3 months...I honestly never thought I'd get here. But here we are, with no reason to think anything is going wrong. We have an appointment on Monday to try to hear the heartbeat again. And this time if we don't hear it I'm going to ask for an ultrasound. But for the time being...Leon is the size of a plum today. I'll have to check out some plums at the grocery store the next time we go. I've had a few changes...I'm not near as hungry as I was even 2 weeks ago. Before it seemed I couldn't get enough food. Now I am basically eating 3 meals and one or two snacks....depending on bed time. I'm still tired, but now it comes and goes. I have nights that I can actually stay up til 10! I have been having some issues with lunch time. It seems every afternoon I get horrible stomach pains. Doesn't seem to matter what I eat. I hope that goes away soon. I am feeling thicker. Not showing by any means, but just feel fat. I wasn't exactly thin to begin with, so that isn't helping. I haven't gotten on the scale in several days, but the last time I checked I had only gained 4-5 pounds. I'm trying not to worry about it. And reading these 'mommy surveys' on Facebook are helping...seeing that other people gain 50 pounds make me feel a little less worried about it. And I guess until the Dr. says anything about it, I'll try to put it out of my head. Other than that, feeling about the same.
I'm headed to Orlando for a few days. Looking forward to getting my feet in some sandals! Even though we have had unseasonably warm weather here, it will be nice to go somewhere really warm. Even if it is for work and we'll be in meetings most of the time. I think we have time Saturday to do something fun...maybe sit by the pool!

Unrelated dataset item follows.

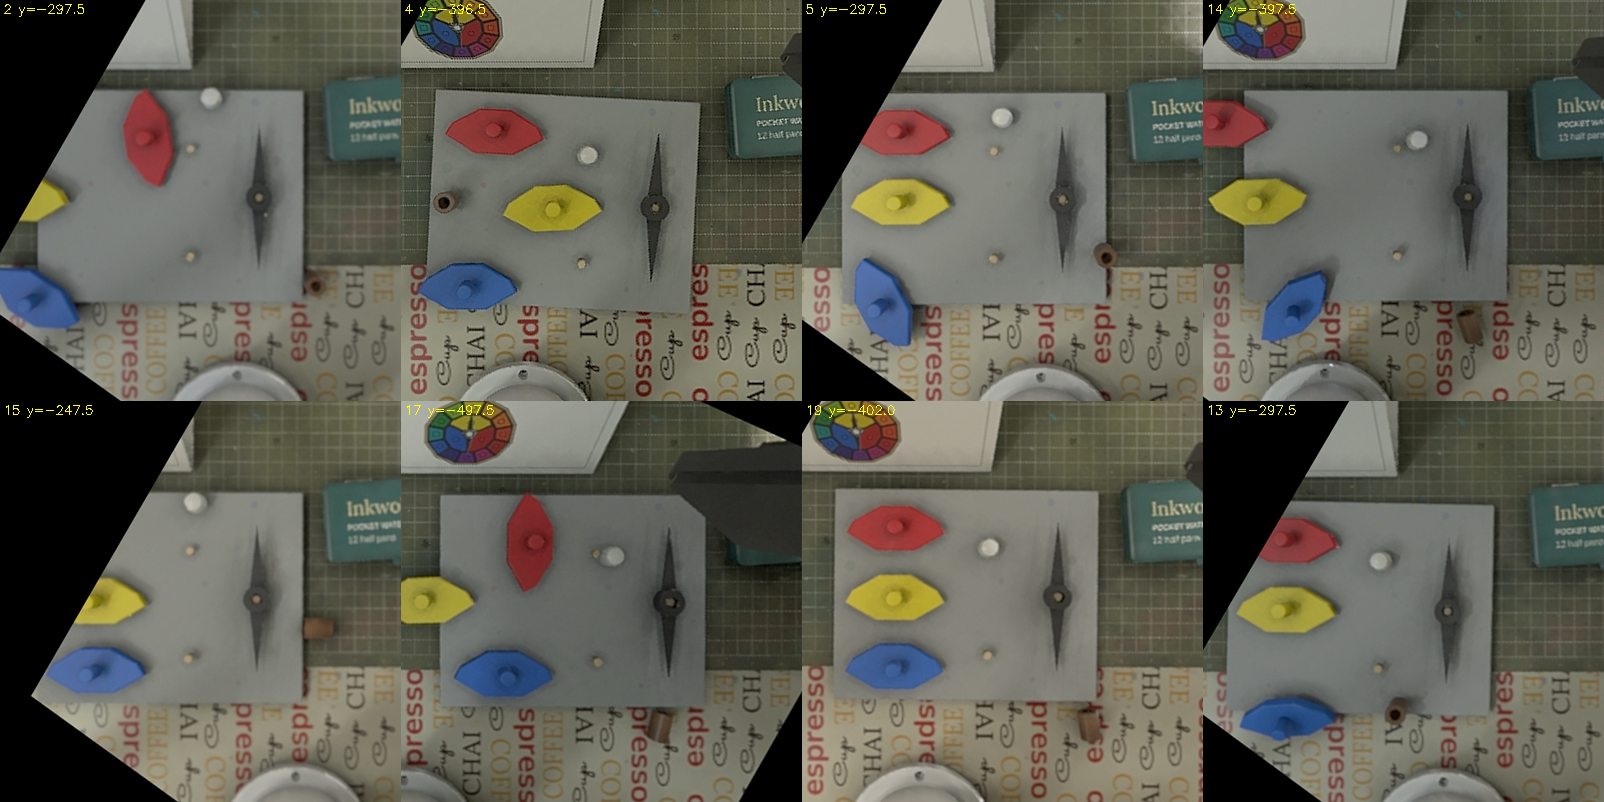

Monday was Deans 39th birthday...he's getting up there:-) As like to remind him on a regular basis! His parents were supposed to be out of town but came back early and called Sunday night to see if we could come over. I had already planned and bought a nice dinner to make and ordered a small cake for us. So I wasn't too happy about putting off our plans. But we hadn't seen them since Dean told them about the baby, so I figured it wouldn't hurt. Well we get there and of course his mom makes a big deal about his age and how old he is and blahblahblah...But not ONE word about the baby. So I figure I'll wait a little bit and see if maybe they had something for us and they were waiting to say anything. So I don't say anything and wait. Nope, we were there for over 2 hours and not ONE word about the baby, pregnancy, being grandparents, nothing. I knew something would happen, but I didn't expect it to be nothing. We got in the car and it took everything in my power to not cry. I can't say anything to Dean because it's not like he can change them. And I know he felt bad too. I just said that Leon had his feelings hurt because they didn't ask about him. And he asked if next year we can do something with just us, that I'm the only one he wants to see anyway. Poor guy. His parents seriously act like they just crawled out from under a rock. I hope this means they won't have any part of the planning, buying or getting ready for the baby. And I hope this means they won't be having a big part in his upbringing. I can tell you, he won't be left in their care without me around. Their house is disgusting and I don't trust his dad. My parents can do it or we'll get a babysitter if we need to. I don't think about them much, but when I do it just upsets me. My dad thinks they'll change after the baby gets here. Be more involved and excited. But obviously that won't happen after our exchanges this week. I guess I shouldn't be surprised. I just hope I don't have to see them again for a while.
Sorry for the long post...but that's what's going on now! Happy Wednesday!